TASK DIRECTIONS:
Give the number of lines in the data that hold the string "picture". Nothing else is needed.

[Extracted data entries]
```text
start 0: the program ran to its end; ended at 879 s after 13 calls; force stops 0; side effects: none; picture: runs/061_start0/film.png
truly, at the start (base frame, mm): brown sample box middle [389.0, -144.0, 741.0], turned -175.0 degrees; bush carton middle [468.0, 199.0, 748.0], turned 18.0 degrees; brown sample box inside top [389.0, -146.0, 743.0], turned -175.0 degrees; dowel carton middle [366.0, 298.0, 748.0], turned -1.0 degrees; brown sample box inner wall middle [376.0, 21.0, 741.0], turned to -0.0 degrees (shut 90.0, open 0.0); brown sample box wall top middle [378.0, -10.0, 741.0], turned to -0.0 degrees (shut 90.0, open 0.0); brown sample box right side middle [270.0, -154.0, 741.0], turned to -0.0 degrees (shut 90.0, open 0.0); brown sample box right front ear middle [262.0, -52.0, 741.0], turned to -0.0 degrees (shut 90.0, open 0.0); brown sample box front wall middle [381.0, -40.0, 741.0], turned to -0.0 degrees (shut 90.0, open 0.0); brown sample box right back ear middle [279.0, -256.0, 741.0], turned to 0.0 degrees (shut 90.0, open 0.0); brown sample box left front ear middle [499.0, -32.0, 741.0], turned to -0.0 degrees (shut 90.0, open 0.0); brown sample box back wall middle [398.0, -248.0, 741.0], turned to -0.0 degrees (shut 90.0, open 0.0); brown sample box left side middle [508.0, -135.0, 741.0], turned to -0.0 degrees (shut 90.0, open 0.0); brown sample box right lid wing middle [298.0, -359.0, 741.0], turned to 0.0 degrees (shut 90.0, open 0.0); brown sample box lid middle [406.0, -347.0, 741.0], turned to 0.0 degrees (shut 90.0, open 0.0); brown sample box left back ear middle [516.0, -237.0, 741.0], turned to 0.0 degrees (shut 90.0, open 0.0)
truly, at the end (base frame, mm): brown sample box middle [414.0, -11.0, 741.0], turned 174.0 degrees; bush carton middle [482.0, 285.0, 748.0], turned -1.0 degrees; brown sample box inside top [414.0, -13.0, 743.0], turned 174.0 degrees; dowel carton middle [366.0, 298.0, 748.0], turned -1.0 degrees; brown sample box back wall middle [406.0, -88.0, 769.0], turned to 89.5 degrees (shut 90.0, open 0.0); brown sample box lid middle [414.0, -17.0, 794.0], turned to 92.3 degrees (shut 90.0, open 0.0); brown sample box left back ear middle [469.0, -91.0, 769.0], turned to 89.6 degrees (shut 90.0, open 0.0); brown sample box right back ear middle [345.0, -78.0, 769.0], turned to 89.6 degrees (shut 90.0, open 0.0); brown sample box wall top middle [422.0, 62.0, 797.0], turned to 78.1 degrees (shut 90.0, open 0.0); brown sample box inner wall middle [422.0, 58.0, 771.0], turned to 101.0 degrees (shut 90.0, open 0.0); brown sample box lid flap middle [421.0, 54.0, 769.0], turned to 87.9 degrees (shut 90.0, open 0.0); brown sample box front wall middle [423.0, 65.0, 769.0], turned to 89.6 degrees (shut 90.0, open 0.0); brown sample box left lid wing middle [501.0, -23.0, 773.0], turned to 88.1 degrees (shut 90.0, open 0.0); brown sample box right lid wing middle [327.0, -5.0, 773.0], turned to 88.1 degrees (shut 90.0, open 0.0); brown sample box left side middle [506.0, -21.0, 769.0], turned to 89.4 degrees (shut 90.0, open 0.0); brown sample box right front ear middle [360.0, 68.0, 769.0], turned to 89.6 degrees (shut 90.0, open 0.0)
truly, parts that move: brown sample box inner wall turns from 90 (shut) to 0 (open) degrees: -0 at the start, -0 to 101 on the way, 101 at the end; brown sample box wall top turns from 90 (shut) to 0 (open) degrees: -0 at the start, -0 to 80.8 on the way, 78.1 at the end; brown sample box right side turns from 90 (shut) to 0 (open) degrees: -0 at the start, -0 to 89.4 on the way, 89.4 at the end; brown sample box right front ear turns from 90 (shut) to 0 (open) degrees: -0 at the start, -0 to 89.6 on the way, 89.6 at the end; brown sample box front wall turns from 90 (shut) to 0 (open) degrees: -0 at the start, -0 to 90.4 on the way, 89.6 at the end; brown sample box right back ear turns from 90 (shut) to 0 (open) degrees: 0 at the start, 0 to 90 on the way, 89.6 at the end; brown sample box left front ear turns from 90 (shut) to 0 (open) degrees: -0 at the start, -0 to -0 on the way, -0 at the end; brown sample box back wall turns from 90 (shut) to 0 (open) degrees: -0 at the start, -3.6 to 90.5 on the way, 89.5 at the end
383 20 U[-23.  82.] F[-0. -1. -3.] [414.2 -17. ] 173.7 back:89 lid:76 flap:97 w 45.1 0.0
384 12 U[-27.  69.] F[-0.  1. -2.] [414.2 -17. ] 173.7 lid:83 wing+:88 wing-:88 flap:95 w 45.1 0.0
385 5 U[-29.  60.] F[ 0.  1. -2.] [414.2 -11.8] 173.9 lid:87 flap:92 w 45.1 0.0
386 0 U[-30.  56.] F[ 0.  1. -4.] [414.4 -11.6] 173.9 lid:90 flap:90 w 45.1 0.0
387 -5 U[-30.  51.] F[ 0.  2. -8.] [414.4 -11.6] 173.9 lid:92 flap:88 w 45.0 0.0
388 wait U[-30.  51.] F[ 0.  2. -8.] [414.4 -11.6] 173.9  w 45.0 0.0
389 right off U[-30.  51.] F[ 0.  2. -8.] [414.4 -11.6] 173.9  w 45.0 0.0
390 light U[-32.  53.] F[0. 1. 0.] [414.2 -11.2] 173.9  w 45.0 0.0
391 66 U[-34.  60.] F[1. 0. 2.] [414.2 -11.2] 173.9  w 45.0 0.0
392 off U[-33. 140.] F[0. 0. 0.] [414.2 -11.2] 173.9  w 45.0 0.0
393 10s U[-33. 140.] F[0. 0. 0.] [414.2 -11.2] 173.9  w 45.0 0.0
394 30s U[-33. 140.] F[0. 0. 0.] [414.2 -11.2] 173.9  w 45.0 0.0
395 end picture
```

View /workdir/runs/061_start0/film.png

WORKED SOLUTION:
2